Rojik pointed to a recent spotlight report from the Public Company Accounting Oversight Board on how auditing firms and financial statement preparers are using AI.
“It’s probably more at the forefront, where we’re probably on the audit side preparing more administrative documents or initial drafts of memos and presentations and researching internal accounting and auditing guidance,” she said. “Preparers may be doing something similar, maybe summarizing accounting standards and interpretations, and benchmarking company information. And then some are even using generative AI to assist in the performance of less complex and repetitive processes, such as preparing account recs or identifying reconciling items. I think the potential investments that companies are looking forward to are summarizing accounting policy and legal documents, evaluating completeness of audit documentation against relevant documentation requirements, performing risk assessment procedures and scoping the audit.”

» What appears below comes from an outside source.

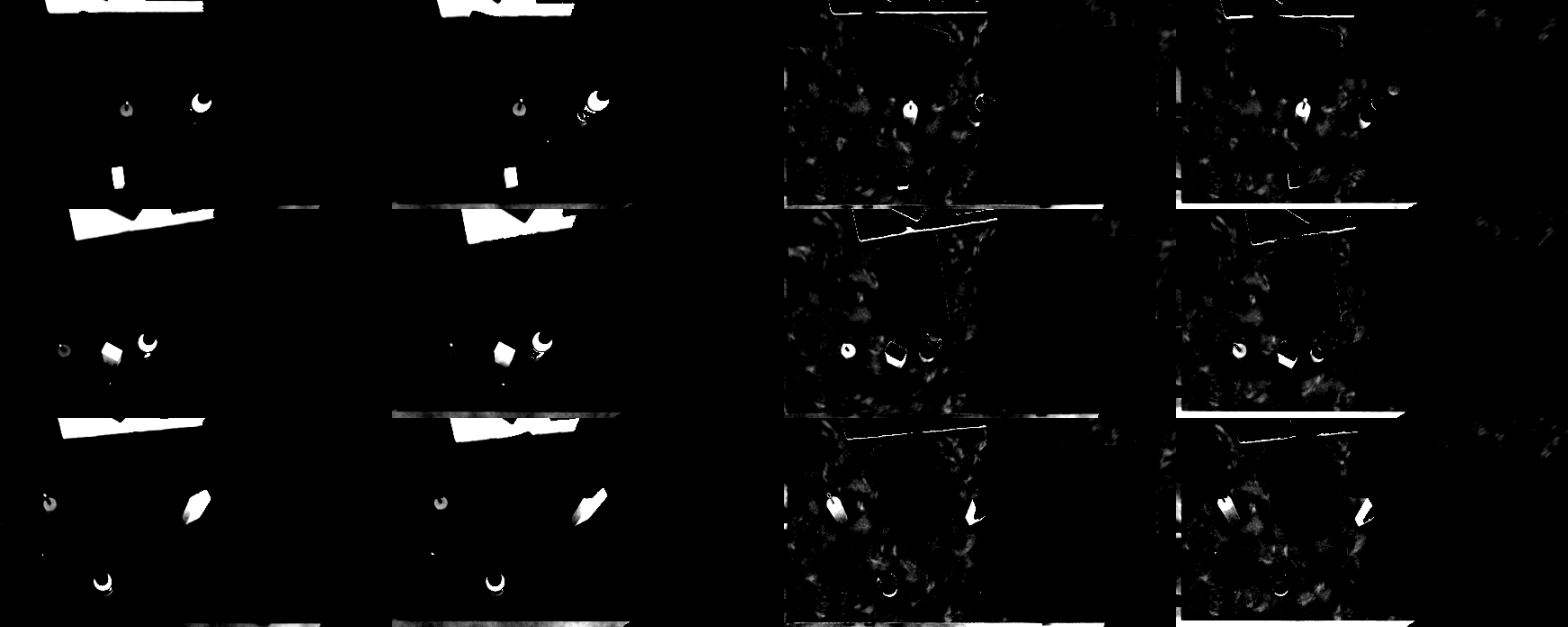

But data privacy and security remain important factors, she added. Firms need to be careful about client information being loaded into a generative AI-enabled tool, who is allowed to use those types of tools on the audit, what level of staff, and where the supervision is in those models.
“There’s still, fortunately for all of us, a very high human element of supervision and review to make sure this is all making sense and that we understand what’s going into these models that we’re exploring and what’s coming out has integrity,” said Rojik. “We have a long way to go on both sides of that, from an audit perspective and from a financial reporting perspective. I would say with confidence every audit firm is looking at how to do that, but they’re also looking at it from a lens of how the regulators are going to monitor, enforce and regulate that. There’s more to come in that space certainly, but that’s a huge area to keep an eye on for boards.”
The survey also included data on committee allocation for audit, and found 57% of the public company board respondents have an audit committee and serve on it, while 43% have an audit committee and do not serve on it, and 0% do not have an audit committee.
The audit committee and others are confronting risks from technology and the economy.
“Organizations are really considering where they should be allocating risks, especially emerging risks, and so we’re taking a look at their traditional board structures in terms of the committee allocations,” said Rojik. “Is the audit committee the right committee to put all these emerging risks in? Should there be special committees of the board, or should there be separate committees? Several of our clients have recently instituted separate technology committees, or technology innovation committees. Some, especially financial institutions of a certain size, are required to have risk committees. The most important thing boards can be doing, though, is looking at how they’re putting together that allocation through their charters and other documents that hold them accountable, and then looking at how regulators are viewing the required disclosures.”